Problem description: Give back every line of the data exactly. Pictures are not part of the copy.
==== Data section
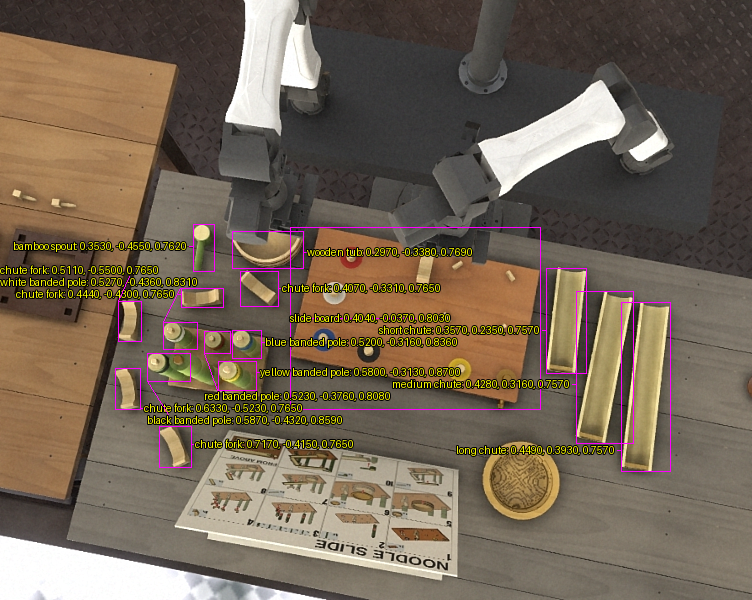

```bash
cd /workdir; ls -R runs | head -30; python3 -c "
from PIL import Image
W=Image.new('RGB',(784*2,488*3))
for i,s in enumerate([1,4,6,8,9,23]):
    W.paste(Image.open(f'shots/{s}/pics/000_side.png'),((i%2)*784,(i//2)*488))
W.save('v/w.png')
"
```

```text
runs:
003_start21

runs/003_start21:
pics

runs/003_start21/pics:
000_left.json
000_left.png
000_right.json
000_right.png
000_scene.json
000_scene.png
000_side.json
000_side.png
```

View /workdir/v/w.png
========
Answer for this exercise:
```bash
cd /workdir; ls -R runs | head -30; python3 -c "
from PIL import Image
W=Image.new('RGB',(784*2,488*3))
for i,s in enumerate([1,4,6,8,9,23]):
    W.paste(Image.open(f'shots/{s}/pics/000_side.png'),((i%2)*784,(i//2)*488))
W.save('v/w.png')
"
```

```text
runs:
003_start21

runs/003_start21:
pics

runs/003_start21/pics:
000_left.json
000_left.png
000_right.json
000_right.png
000_scene.json
000_scene.png
000_side.json
000_side.png
```

View /workdir/v/w.png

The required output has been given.